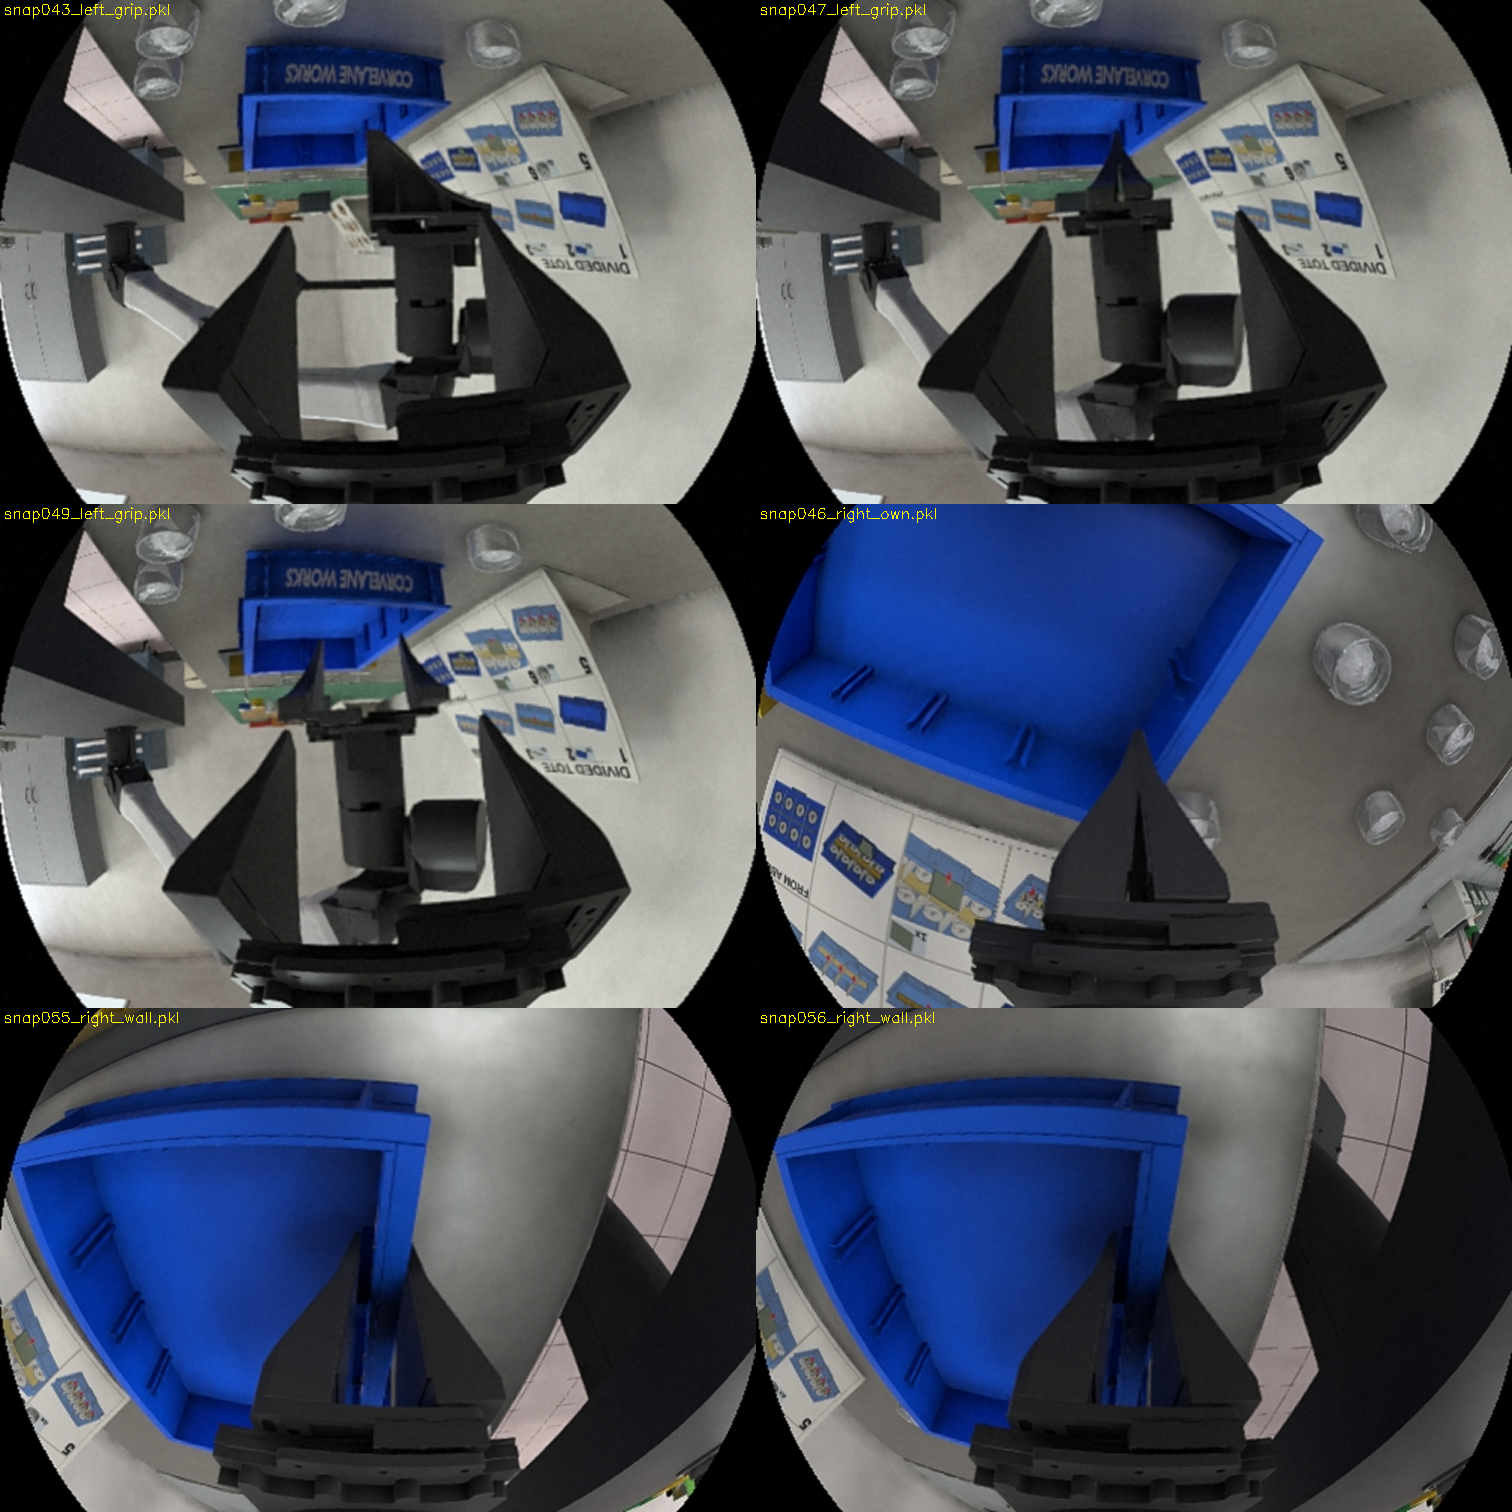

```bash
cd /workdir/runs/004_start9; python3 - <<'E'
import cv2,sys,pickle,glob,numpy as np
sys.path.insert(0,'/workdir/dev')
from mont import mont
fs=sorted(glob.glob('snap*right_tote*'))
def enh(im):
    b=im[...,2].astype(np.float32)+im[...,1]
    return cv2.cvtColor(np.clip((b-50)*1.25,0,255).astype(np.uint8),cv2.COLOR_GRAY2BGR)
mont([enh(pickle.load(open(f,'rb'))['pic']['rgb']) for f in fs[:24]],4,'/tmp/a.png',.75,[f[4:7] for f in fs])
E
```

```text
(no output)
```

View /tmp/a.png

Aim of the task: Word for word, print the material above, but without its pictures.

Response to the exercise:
```bash
cd /workdir/runs/004_start9; python3 - <<'E'
import cv2,sys,pickle,glob,numpy as np
sys.path.insert(0,'/workdir/dev')
from mont import mont
fs=sorted(glob.glob('snap*right_tote*'))
def enh(im):
    b=im[...,2].astype(np.float32)+im[...,1]
    return cv2.cvtColor(np.clip((b-50)*1.25,0,255).astype(np.uint8),cv2.COLOR_GRAY2BGR)
mont([enh(pickle.load(open(f,'rb'))['pic']['rgb']) for f in fs[:24]],4,'/tmp/a.png',.75,[f[4:7] for f in fs])
E
```

```text
(no output)
```

View /tmp/a.png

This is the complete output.